With the help of students, NASA is exploring how virtual reality technology can help advance space exploration research. Thanks to the new development of virtual reality suites, scientists and students alike can explore the universe while at Goddard Spaceflight Center in Maryland, NPR reports.

The VR technology allows individuals to explore rock formations, identify damaged satellites, and many other features, all while saving both time and money.

"You know, it's cheaper to have people go to a lava tube in VR than to actually fly them out there for two weeks," Thomas Grubb, a NASA engineer, told WHYY.

Grubb—who also manages the pilot VR programs—called on high school and college students to help him study VR programming. The new technology came easy to students like Stewy Slocum, a college freshman, but others didn't catch on quite as quickly.

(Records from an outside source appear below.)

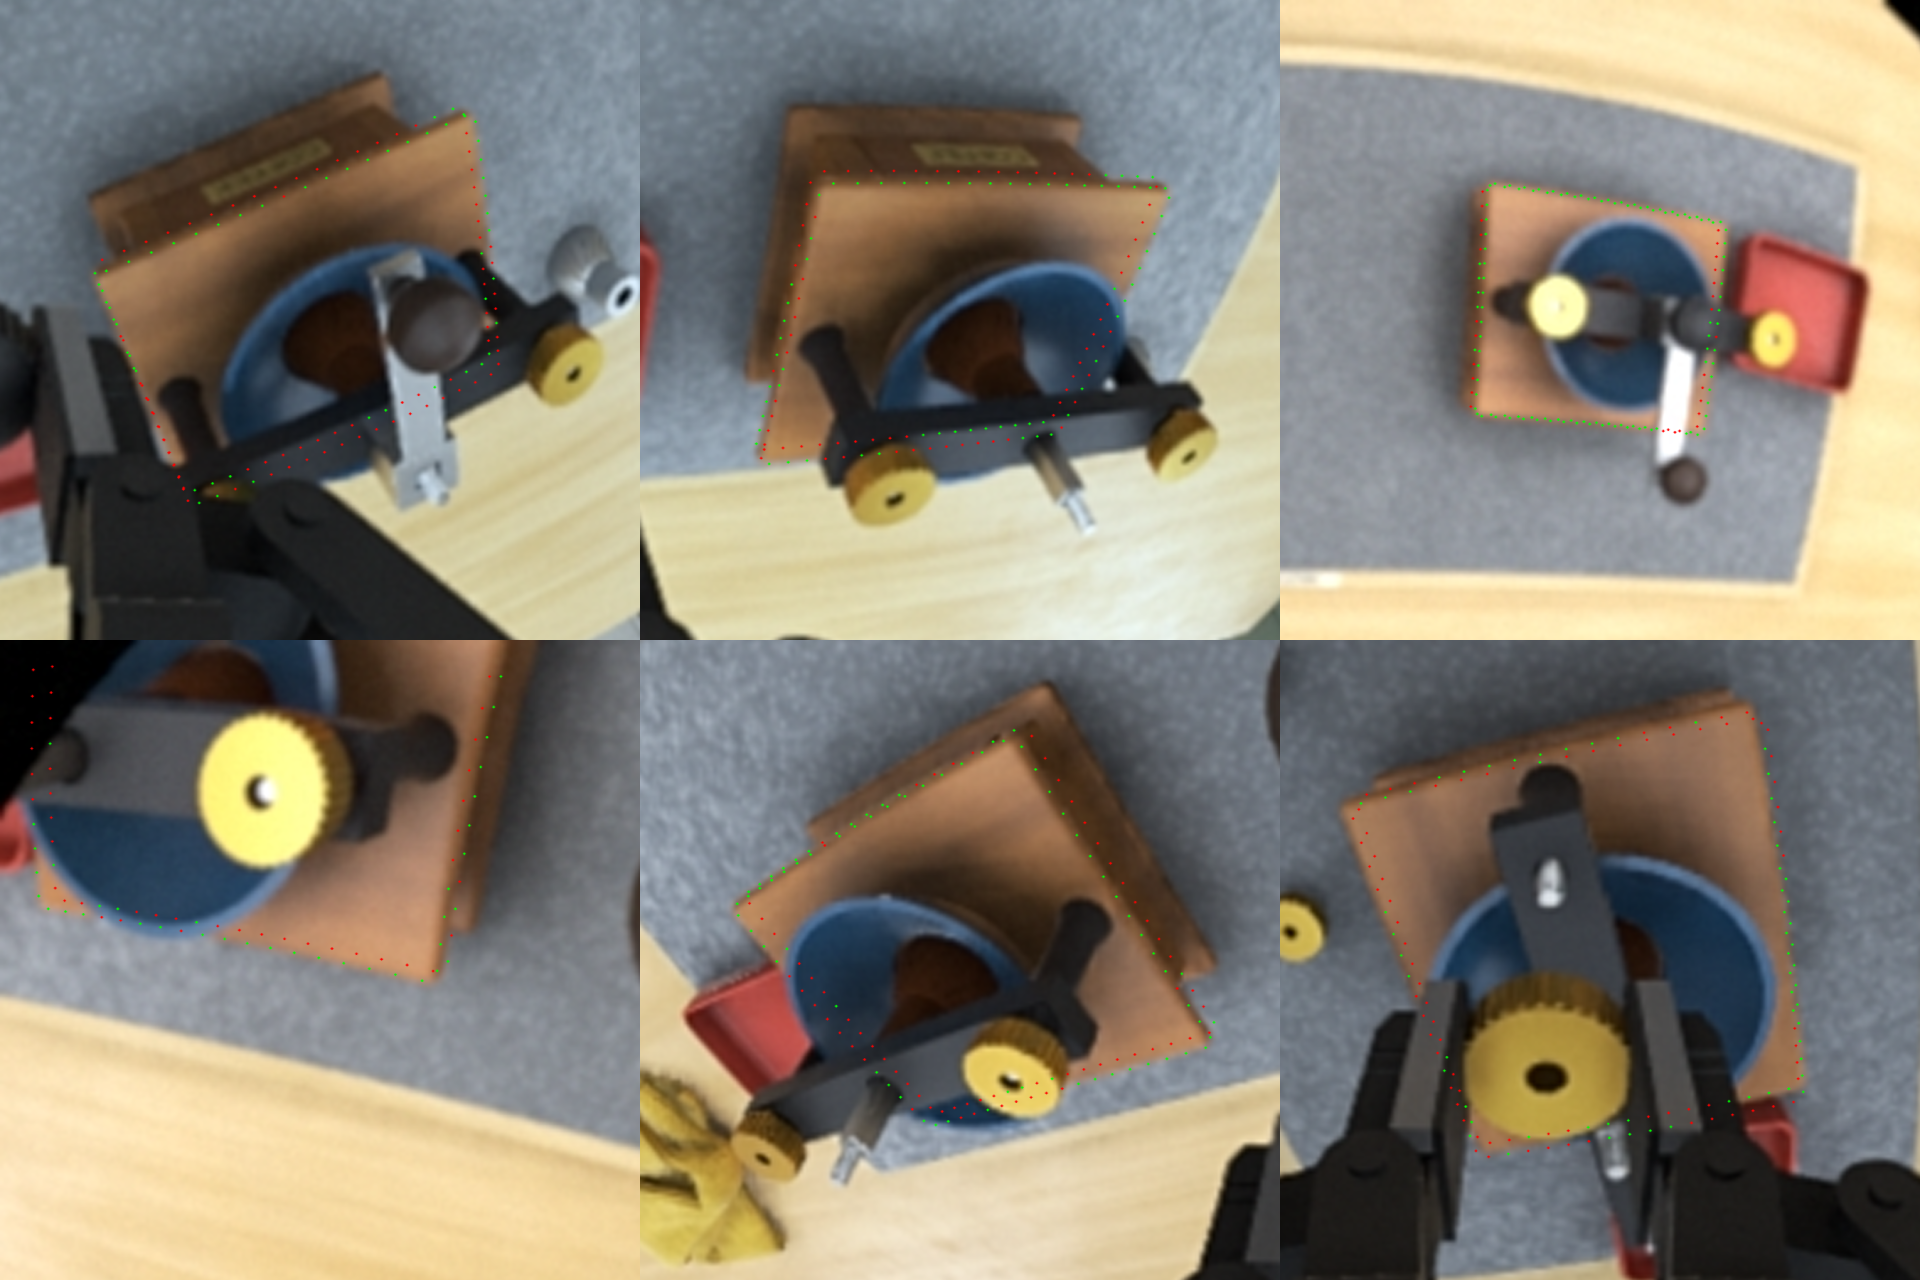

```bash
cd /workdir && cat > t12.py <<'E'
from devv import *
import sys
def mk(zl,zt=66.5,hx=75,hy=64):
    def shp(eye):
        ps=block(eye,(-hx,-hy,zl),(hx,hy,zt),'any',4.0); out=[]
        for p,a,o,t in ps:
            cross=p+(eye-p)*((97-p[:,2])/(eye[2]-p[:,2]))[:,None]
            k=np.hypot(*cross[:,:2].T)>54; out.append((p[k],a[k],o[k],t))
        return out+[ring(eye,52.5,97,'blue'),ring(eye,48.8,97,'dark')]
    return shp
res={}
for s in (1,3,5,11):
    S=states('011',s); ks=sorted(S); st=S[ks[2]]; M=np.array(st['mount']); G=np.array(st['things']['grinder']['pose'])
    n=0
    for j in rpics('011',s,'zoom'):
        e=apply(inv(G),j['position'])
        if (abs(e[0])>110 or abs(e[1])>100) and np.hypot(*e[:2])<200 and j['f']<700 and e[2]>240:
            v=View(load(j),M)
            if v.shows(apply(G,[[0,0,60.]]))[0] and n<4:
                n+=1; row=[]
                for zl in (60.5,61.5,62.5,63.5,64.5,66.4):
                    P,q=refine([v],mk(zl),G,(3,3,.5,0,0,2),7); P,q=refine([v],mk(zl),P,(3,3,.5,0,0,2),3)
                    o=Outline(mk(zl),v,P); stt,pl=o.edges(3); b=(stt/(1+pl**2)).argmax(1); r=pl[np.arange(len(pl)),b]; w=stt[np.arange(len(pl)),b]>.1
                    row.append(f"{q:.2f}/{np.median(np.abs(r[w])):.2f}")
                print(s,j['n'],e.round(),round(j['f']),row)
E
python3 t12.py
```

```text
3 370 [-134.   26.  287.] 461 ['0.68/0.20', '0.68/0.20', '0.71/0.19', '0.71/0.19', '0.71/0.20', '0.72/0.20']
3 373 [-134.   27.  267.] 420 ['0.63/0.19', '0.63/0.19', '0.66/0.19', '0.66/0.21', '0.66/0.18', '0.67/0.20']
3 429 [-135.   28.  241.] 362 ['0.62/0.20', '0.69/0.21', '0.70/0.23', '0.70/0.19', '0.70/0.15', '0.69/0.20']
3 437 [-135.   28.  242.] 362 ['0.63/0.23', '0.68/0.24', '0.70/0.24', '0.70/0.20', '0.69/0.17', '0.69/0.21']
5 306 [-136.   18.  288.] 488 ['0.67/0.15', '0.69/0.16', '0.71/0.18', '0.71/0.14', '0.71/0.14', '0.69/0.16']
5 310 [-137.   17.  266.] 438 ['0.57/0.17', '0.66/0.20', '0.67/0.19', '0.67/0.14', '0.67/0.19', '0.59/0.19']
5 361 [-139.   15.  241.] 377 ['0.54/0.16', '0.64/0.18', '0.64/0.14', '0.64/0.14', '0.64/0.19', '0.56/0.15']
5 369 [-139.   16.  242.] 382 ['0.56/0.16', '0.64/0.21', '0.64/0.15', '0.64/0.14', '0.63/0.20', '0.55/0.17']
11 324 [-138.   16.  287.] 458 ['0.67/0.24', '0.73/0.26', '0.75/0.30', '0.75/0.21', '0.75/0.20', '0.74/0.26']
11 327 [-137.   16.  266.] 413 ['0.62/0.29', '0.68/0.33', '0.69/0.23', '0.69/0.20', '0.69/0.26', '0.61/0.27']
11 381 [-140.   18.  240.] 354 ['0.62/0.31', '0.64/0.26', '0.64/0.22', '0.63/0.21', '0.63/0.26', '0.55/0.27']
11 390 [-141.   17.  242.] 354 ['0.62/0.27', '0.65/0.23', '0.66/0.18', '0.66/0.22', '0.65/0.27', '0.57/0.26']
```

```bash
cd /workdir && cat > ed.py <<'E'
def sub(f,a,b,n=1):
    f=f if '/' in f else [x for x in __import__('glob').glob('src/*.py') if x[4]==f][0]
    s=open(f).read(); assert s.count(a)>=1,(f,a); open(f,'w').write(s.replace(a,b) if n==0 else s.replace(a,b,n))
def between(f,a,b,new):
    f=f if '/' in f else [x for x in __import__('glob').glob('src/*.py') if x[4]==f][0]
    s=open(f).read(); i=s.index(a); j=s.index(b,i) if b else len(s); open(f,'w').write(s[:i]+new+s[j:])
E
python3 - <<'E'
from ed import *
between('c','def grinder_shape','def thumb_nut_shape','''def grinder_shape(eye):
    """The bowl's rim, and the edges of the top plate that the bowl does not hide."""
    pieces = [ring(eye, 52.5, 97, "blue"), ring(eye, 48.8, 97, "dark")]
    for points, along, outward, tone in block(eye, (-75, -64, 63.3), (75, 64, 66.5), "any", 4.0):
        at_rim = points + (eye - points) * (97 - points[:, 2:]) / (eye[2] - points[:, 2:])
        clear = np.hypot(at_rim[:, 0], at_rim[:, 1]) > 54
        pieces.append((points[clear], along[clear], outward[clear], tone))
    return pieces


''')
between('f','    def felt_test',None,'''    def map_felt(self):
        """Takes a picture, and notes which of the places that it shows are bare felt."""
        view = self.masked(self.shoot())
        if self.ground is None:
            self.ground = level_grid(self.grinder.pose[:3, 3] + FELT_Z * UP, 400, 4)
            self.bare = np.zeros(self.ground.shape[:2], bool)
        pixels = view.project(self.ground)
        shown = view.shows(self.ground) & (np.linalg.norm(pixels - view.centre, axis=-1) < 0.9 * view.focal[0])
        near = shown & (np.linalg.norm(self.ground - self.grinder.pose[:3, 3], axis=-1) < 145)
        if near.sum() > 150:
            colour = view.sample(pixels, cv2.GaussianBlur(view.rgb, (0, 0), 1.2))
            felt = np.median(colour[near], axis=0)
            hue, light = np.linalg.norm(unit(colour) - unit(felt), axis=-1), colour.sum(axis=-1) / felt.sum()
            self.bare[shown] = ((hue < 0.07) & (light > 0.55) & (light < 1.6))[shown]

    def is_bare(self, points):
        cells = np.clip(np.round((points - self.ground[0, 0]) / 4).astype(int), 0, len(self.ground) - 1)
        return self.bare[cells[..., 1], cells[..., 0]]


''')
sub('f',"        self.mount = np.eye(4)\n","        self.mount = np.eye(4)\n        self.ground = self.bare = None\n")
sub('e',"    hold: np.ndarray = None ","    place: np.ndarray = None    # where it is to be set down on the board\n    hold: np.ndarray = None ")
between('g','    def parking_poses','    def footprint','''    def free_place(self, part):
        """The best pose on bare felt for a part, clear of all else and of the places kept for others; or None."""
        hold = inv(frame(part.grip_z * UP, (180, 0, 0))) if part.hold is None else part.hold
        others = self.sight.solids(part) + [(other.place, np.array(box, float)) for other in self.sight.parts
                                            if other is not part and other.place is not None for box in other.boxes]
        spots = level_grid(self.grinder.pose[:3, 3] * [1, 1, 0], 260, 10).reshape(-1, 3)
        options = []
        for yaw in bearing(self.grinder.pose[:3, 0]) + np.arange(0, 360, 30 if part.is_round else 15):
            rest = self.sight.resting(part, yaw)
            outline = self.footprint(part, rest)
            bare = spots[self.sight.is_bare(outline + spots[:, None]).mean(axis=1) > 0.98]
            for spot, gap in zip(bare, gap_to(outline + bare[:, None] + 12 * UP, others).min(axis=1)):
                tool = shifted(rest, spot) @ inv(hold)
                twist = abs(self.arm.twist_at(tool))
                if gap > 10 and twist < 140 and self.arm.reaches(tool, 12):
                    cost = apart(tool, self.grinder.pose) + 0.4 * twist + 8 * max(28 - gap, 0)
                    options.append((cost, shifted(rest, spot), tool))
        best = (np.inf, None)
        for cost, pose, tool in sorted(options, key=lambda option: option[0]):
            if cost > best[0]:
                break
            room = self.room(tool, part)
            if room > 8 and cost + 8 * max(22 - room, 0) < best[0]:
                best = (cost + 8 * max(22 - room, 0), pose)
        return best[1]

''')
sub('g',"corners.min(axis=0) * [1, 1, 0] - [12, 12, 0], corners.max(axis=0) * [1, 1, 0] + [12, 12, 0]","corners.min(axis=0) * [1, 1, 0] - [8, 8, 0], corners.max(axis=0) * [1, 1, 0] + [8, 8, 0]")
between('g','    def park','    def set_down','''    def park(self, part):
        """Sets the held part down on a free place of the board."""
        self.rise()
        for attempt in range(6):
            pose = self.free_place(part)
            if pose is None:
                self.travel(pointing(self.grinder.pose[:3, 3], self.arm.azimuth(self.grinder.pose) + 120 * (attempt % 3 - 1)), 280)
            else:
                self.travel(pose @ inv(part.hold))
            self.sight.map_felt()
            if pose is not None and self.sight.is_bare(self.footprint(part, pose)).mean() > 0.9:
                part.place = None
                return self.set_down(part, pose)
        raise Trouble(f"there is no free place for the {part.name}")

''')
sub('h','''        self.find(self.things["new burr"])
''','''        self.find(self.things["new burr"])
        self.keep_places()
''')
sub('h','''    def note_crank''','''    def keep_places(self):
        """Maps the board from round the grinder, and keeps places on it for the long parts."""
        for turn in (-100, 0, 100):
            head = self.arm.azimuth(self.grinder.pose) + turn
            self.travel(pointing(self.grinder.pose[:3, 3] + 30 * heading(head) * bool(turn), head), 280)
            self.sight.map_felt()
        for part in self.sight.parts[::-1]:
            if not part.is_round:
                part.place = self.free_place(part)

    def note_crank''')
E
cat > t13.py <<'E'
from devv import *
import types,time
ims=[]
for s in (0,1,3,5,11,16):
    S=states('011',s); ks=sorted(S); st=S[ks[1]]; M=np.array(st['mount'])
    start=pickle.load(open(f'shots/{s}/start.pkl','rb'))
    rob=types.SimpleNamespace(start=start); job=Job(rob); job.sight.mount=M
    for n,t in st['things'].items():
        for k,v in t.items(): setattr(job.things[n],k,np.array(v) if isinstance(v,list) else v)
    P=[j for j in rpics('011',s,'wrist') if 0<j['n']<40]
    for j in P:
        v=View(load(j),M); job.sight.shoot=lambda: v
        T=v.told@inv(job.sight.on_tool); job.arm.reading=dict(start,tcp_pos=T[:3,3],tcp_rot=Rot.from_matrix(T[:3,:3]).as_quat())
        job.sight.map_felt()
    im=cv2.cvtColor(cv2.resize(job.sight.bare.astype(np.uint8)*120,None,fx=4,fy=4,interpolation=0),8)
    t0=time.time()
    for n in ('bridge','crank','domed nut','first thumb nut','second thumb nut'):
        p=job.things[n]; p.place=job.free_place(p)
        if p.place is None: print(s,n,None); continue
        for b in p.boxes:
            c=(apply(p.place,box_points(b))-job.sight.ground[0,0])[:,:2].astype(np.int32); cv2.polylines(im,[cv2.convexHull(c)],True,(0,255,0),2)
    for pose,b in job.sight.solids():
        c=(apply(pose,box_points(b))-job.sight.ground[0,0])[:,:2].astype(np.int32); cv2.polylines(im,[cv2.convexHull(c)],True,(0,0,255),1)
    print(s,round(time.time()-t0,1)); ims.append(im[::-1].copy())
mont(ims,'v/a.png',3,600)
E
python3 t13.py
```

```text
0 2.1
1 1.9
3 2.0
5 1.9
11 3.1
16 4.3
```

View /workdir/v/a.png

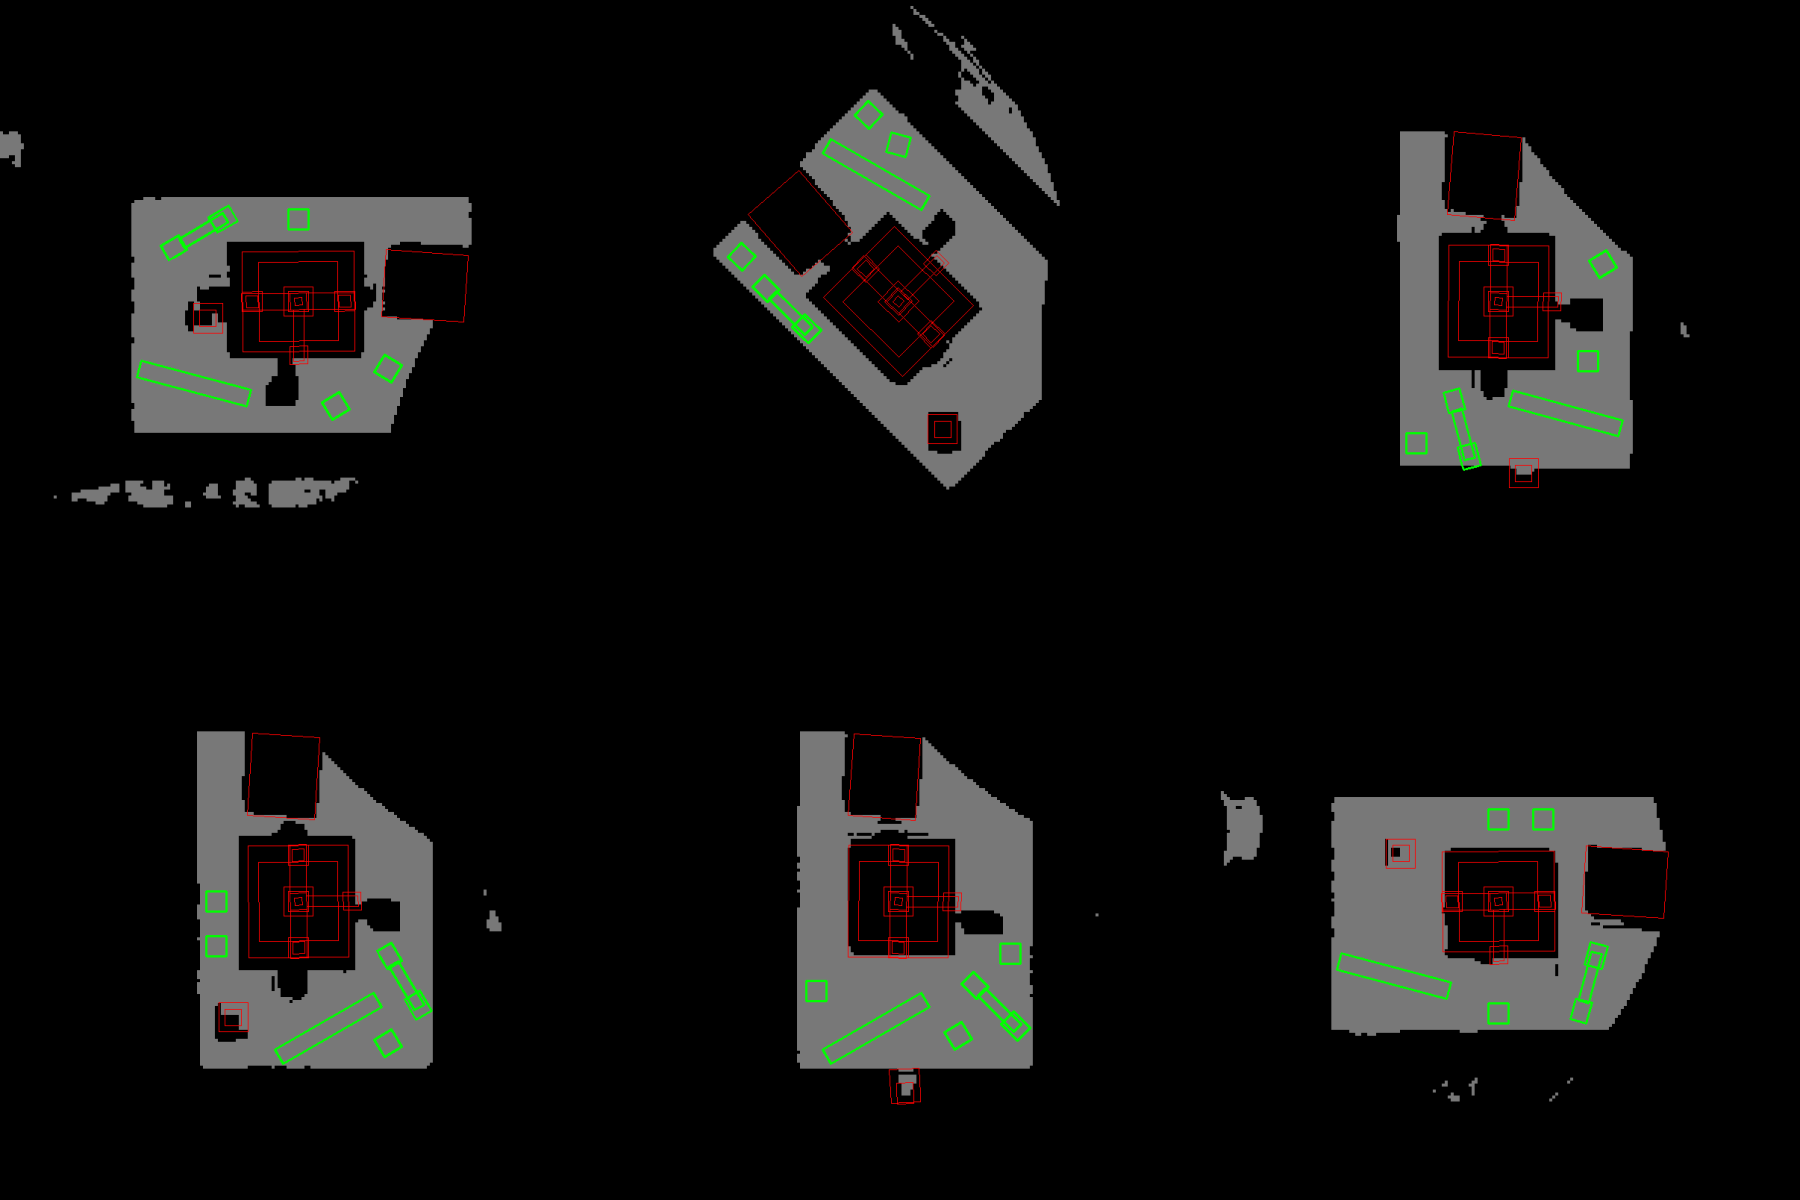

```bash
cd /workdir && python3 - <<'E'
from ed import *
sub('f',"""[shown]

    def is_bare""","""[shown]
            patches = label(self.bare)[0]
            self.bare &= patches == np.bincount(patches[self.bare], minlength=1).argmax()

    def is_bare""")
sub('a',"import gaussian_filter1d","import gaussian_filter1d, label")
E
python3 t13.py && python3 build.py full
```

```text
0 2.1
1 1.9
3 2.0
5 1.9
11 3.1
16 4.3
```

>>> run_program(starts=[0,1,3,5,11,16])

"There were definitely some older people who tried [the virtual reality system] and struggled at first, because they're not used to having all ten fingers working at once," Brent Garry, a NASA volcanologist told WHYY. "They're like 'Am I going to fall? Am I going to trip on something?"

The space agency aims to encourage more staff to explore the virtual reality space.

"Throughout the center, there's a big push right now from engineers and scientists to actually use virtual reality to enhance their work—whether it be to make it faster, or to make certain things easier to do," Bryan Stephenson, a NASA senior web developer and virtual reality specialist, said on a podcast.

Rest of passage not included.